A direita tradicional funcionou como um fator de aglutinação de todos os setores de direita no último período. Conforme as políticas neoliberais colapsaram e as massas entraram num período de ascenso, a burguesia tem fortalecido os setores ultradireitistas dentro desses partidos disputando o controle com a direita tradicional.
Os casos mais claros do processo acontecem na França e nos EUA, mas também já apareceram na Alemanha e na Grã Bretanha.
EUA
Nos EUA, o Tea Party tem disputado o controle do PR (Partido Republicano) o que tem levado a que setores da direita tradicional republicana se aproximassem, votassem publicamente em Obama e até participassem do governo.
A direção do PR declarou recentemente que para ter alguma chance eleitoral, o partido deverá promover “profundas reformas internas”, tais como abrir-se às minorias raciais e aceitar as demandas pela lei de imigração. O documento acusa o Tea Party de ter levado o PR a “uma via ideológica sem saída”. Paul Ryan, o número dois do PR na Câmara dos Deputados, apresentou uma proposta para eliminar o Medicare e a substituição por bônus.
O Tea Party, apesar das recentes derrotas eleitorais, e o enorme desgaste provocado pela derrota no Iraque, continuam com forte poder nos aparatos, controlam grande parte dos 30 estados onde o PR governa e os organismos de aglutinamento da ultradireita, como o Instituto Heritage (irmão do Instituto Millenium brasileiro) cuja presidência foi assumida há dois meses pelo senador Jim DeMint, que renunciou com esse objetivo à vaga parlamentar.
A ala de centro do PR (Partido Republicano) representa os setores mais importantes dos grandes capitalistas, mas hoje o grupo ligado à família Bush, por exemplo, responsável pelas guerras do Iraque e do Afeganistão, não conseguiria ganhar uma eleição federal. A tendência de ruptura ficou evidente na recente crise do chamado “abismo fiscal”, onde os setores de centro votaram com o governo, contra os representantes da ultradireita do seu próprio partido, mostrando graficamente a.

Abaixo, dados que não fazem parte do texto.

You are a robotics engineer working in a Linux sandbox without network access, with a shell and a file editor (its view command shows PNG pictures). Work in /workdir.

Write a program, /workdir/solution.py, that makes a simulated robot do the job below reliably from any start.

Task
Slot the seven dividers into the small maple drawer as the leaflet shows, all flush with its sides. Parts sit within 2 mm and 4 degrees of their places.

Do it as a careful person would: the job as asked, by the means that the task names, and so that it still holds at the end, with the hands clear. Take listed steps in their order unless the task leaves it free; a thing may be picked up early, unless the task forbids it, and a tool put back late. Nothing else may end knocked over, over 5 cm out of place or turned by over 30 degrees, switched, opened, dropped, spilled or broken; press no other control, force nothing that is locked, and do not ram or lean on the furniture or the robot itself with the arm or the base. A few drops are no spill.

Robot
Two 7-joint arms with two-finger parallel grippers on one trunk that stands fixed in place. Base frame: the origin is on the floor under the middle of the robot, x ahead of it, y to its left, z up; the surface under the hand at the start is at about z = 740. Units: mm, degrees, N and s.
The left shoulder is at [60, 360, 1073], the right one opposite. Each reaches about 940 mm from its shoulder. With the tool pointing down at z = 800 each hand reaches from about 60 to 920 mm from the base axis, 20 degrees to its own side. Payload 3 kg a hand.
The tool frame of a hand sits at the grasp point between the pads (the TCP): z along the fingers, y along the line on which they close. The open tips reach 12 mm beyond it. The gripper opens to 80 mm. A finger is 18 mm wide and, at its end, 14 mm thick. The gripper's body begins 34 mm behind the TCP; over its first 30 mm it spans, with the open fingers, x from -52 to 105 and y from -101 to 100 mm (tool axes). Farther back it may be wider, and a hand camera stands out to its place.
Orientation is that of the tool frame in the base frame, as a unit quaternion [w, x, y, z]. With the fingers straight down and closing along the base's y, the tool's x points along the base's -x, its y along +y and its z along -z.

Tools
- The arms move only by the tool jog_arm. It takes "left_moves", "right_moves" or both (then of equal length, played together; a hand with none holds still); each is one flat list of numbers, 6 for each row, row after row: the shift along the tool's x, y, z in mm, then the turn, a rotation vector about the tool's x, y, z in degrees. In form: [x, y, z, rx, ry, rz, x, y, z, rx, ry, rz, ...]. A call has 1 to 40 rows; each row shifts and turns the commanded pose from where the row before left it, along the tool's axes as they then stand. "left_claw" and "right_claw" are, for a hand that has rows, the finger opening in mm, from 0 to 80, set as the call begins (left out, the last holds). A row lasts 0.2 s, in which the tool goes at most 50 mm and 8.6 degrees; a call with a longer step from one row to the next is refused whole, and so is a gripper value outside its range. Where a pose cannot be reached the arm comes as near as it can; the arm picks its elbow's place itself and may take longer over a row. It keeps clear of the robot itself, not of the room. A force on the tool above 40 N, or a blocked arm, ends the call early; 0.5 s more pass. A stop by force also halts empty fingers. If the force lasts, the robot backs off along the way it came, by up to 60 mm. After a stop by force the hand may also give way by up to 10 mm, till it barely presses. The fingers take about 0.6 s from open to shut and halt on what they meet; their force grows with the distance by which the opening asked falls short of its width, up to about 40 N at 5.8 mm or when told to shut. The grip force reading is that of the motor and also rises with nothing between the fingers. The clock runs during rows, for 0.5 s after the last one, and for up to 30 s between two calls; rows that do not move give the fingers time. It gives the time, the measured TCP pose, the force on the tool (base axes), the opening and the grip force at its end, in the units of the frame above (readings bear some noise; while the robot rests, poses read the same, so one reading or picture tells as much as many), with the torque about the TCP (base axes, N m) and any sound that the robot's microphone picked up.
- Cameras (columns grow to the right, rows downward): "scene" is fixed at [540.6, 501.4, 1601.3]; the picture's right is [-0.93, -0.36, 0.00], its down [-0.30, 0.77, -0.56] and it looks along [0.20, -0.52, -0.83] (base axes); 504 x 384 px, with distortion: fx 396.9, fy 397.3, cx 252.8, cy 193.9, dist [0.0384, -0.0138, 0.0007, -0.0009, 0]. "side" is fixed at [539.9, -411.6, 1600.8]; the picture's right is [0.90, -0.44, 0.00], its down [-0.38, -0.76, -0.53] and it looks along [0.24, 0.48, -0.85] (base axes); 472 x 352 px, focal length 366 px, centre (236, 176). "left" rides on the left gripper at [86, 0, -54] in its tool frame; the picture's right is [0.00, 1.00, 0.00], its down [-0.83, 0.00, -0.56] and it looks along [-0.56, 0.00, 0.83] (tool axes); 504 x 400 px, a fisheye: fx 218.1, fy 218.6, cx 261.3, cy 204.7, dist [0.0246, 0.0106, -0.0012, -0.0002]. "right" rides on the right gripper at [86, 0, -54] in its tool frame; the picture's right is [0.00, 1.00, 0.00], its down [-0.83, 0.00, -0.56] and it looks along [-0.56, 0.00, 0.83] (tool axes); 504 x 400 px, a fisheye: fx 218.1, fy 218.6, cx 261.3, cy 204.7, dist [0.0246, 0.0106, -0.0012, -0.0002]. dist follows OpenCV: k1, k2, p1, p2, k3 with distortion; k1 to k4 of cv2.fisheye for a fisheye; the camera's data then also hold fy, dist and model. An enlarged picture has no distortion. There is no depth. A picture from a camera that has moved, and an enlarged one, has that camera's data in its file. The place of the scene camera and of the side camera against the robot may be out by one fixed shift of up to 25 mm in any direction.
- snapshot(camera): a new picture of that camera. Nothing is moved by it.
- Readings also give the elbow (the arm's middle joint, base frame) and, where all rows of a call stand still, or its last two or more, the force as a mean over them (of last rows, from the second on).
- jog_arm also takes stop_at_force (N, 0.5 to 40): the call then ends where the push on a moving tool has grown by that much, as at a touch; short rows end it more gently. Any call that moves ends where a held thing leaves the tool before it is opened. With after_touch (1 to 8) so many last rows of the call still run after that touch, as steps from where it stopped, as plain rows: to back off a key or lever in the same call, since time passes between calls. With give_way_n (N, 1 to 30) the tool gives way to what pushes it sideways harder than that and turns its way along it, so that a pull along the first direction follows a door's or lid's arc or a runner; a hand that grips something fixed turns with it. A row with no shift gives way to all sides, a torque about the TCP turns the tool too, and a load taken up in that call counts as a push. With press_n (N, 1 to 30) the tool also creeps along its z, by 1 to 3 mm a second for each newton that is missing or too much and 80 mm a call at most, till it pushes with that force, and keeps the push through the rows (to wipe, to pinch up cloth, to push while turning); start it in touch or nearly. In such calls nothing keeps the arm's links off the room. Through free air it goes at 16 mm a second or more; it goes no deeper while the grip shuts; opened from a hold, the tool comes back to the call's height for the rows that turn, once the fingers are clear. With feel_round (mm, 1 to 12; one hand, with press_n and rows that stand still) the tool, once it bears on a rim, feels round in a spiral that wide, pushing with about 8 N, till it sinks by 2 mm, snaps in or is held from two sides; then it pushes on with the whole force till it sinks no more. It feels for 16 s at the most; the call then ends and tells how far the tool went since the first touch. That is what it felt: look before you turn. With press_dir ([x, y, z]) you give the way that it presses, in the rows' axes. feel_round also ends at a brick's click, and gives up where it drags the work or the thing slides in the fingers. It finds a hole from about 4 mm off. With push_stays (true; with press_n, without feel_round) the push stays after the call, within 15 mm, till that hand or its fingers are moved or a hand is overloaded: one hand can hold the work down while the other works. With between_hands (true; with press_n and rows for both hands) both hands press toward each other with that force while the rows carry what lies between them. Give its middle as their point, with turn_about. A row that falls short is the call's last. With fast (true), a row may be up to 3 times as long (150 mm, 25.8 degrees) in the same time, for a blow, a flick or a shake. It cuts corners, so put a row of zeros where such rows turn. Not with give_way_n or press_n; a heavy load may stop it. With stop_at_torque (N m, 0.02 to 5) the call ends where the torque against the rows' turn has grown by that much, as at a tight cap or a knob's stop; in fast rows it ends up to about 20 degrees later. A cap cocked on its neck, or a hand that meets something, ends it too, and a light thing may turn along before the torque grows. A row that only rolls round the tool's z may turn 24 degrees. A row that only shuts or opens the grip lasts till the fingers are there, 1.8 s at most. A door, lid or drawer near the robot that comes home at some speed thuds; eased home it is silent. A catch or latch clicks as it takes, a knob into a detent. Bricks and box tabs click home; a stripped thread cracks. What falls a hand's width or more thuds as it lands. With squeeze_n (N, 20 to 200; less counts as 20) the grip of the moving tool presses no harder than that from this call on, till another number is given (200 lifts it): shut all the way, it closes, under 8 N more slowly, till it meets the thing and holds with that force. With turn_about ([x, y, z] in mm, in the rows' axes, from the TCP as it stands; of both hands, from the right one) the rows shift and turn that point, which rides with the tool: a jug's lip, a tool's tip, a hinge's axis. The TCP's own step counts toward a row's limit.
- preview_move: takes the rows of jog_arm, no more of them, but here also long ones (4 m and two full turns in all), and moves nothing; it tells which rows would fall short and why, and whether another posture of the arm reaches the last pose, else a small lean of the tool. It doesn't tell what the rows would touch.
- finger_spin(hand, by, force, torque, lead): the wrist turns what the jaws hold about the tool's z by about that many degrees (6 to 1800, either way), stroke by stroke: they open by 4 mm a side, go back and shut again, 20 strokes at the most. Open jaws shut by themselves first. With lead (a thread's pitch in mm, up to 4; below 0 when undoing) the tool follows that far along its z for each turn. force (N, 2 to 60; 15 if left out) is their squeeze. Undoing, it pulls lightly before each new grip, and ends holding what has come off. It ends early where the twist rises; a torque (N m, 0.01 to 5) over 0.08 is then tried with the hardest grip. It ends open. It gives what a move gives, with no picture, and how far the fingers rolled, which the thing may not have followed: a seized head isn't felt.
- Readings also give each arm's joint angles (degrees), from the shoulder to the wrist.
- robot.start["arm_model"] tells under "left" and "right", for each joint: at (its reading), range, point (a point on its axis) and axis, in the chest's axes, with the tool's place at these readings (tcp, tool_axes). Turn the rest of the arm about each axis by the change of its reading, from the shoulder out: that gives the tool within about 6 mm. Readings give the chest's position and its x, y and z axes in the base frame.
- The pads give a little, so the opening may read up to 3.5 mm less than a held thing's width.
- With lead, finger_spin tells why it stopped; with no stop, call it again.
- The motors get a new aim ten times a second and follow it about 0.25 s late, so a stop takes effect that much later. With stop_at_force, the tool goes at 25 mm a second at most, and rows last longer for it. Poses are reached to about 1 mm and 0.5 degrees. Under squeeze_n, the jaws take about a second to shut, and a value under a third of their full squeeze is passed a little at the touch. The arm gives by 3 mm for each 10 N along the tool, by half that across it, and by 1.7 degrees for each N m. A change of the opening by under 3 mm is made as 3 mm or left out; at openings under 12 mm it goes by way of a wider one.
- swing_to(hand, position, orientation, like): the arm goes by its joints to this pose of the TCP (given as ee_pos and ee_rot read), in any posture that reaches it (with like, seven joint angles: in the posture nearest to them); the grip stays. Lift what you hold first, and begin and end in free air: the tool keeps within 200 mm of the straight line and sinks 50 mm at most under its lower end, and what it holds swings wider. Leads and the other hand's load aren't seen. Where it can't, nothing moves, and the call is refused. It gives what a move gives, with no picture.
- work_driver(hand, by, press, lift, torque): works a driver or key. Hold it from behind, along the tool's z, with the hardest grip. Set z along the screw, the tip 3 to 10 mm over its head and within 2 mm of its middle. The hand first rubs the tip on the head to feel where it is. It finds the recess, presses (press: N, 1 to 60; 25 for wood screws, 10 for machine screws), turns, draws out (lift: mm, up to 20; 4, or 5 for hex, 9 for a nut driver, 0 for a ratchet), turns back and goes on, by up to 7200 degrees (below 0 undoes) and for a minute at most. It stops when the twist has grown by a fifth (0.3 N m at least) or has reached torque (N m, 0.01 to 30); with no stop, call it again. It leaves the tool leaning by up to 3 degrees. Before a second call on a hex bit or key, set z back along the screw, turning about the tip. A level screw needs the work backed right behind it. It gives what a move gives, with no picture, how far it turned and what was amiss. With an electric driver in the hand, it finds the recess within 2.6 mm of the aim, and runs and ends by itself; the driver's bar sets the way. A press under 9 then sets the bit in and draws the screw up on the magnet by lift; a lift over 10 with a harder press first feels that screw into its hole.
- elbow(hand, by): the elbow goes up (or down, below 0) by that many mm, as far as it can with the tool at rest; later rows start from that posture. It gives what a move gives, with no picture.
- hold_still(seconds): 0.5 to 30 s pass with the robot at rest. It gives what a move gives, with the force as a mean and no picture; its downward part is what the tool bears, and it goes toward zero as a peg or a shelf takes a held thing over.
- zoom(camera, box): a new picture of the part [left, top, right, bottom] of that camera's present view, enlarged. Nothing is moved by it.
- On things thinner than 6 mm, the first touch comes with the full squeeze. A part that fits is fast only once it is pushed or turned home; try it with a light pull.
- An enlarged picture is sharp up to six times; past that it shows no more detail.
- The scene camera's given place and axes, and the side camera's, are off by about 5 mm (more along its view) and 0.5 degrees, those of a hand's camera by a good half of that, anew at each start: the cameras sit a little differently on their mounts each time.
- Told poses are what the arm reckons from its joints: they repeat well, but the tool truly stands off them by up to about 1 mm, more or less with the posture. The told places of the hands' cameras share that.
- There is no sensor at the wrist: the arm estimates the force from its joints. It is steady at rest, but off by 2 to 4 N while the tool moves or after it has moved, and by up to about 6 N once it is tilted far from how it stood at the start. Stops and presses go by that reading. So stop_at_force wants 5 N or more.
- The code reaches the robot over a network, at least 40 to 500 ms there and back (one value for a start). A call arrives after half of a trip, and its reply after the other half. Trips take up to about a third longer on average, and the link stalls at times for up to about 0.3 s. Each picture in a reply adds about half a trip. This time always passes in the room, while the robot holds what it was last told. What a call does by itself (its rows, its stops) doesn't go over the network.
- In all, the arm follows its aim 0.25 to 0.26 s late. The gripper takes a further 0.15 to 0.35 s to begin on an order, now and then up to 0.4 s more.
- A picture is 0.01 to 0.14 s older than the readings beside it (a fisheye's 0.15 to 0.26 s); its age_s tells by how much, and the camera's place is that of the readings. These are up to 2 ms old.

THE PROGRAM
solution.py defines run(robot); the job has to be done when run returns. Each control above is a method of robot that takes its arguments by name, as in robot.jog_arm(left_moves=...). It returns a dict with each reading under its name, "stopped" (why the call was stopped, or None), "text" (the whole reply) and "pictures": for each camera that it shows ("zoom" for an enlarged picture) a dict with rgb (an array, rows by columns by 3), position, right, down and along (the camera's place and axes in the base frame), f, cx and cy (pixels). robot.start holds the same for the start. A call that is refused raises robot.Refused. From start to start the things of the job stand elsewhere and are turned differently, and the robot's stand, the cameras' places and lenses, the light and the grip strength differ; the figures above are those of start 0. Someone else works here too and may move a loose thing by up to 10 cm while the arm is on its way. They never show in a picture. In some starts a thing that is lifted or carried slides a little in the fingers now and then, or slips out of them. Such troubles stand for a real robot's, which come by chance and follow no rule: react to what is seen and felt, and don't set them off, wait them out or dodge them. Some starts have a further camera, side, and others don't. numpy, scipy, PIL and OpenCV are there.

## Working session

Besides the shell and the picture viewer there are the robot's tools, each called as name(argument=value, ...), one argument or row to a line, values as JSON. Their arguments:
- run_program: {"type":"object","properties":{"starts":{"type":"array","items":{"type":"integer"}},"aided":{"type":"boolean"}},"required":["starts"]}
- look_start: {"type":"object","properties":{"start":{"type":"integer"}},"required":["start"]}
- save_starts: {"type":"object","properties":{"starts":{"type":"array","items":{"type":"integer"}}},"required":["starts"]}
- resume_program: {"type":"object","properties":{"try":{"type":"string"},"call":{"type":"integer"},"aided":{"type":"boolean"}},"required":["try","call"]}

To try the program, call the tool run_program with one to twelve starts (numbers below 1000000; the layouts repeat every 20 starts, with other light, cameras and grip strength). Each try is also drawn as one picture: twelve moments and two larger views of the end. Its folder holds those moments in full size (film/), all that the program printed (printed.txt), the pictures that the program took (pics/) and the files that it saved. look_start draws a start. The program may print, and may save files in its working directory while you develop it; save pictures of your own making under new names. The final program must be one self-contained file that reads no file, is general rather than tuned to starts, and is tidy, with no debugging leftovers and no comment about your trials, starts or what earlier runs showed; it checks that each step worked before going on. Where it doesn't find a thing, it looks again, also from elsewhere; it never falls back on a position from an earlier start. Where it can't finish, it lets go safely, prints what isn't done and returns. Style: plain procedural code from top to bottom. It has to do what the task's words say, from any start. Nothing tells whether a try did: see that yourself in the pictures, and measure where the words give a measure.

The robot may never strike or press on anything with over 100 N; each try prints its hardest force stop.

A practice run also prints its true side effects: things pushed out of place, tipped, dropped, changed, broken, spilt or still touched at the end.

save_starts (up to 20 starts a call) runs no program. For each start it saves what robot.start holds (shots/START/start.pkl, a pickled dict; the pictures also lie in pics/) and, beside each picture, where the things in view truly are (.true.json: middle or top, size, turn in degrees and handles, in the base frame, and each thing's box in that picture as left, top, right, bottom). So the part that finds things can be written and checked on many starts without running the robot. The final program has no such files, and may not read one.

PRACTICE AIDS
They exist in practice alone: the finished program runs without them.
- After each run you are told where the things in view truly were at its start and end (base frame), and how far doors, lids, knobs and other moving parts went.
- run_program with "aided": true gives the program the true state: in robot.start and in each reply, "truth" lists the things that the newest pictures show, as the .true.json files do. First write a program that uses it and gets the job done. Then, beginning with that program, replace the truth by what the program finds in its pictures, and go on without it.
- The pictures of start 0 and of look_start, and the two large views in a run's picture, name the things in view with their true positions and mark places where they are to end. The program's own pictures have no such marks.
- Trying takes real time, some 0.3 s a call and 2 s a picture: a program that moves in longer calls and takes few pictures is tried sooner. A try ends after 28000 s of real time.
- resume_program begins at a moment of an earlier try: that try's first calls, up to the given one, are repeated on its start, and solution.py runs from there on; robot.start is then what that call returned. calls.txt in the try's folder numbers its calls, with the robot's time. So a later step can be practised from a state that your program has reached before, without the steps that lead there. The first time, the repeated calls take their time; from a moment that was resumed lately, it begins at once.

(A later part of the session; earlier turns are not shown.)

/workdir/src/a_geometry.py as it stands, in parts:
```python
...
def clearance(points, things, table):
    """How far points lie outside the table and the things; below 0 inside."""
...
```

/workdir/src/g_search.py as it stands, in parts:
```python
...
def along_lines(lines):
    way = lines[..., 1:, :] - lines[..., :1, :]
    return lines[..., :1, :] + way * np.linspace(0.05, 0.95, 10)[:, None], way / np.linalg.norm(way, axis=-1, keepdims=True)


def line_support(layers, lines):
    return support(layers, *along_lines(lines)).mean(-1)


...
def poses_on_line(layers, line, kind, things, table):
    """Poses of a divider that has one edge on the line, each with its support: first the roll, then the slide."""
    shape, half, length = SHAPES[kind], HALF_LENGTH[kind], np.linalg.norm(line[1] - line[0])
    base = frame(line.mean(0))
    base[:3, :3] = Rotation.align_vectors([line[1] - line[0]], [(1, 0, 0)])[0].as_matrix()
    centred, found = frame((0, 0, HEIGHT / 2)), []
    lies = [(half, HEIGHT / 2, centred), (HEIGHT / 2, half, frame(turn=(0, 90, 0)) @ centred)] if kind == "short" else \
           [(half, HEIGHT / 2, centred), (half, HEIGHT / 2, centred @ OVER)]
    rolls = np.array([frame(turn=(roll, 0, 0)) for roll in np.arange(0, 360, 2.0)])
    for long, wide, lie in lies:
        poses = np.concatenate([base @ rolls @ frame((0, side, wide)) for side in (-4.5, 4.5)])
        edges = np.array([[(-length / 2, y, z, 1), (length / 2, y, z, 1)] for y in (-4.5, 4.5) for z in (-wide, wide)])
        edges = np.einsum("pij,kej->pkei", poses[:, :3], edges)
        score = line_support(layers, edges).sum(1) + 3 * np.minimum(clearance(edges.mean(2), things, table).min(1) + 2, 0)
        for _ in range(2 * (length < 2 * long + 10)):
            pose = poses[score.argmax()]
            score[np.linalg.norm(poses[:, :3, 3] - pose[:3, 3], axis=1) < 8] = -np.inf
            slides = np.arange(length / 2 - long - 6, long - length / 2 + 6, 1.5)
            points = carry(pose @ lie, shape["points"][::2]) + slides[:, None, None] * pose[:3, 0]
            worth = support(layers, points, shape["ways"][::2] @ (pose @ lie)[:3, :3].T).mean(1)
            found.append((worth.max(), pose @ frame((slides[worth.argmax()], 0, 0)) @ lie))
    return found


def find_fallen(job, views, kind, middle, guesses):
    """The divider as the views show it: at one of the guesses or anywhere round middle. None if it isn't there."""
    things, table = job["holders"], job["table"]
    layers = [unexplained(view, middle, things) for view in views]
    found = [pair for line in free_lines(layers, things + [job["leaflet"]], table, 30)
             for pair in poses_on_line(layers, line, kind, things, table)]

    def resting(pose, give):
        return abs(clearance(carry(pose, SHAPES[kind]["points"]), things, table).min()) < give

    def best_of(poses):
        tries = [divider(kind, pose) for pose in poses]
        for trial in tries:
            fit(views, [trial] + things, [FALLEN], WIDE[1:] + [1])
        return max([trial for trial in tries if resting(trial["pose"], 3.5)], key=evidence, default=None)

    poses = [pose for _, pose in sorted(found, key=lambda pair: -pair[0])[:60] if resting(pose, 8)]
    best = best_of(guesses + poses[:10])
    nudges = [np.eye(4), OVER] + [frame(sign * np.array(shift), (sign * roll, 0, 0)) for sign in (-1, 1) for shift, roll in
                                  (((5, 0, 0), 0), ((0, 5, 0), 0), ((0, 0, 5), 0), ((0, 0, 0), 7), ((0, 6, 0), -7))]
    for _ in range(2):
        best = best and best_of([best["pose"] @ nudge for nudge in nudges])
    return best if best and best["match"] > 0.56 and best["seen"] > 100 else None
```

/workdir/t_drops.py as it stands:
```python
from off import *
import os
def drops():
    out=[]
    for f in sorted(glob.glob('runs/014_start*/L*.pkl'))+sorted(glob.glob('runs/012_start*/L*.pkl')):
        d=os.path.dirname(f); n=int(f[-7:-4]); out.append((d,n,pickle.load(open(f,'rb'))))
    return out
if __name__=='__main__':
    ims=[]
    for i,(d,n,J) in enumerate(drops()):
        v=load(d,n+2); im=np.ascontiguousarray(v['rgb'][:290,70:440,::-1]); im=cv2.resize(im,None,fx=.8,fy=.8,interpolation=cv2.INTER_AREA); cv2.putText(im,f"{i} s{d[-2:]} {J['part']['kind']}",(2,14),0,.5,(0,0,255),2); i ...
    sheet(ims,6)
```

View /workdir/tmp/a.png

O Tea Party representa uma nova política dos setores da ultradireita norte-americana que tem como objetivo conter o ascenso das massas, que será inevitável no próximo período, por meio da organização de um movimento de cunho fascistoide e da escalada da força, muito além do jogo parlamentar. Estes setores representam, porém, um elemento de desestabilização extraordinária do regime politico devido a que o ascenso contrarrevolucionário poderia levar à perda do controle do regime e provocar a evolução no sentido revolucionário. Isto explica os temores da direita de centro e dos setores majoritários da burguesia. A crise do PR, estimulada pela imprensa imperialista, é, portanto, uma crise do próprio estado e da burguesia, do regime de conjunto.
França
Na França, o grupo liderado por Jean François Copé quase tomou o controle da UMP no último Congresso e a situação somente foi controlada com a intervenção do próprio Nicolas Sarkozy. O grupo de Copé tem atuado em frente única com os abertamente fascistas da Frente Nacional (hoje batizada com o inocente nome de Acqua Marine). Juntos impulsionaram as manifestações contra o casamentogay, que, de fato, são usadas como um mecanismo catalizador, muito além das reivindicações reacionárias em si, para medir forças e disputar espaços de poder. Ambos grupos estão alinhando uma aliança mais estruturada para as próximas eleições municipais que acontecerão neste ano.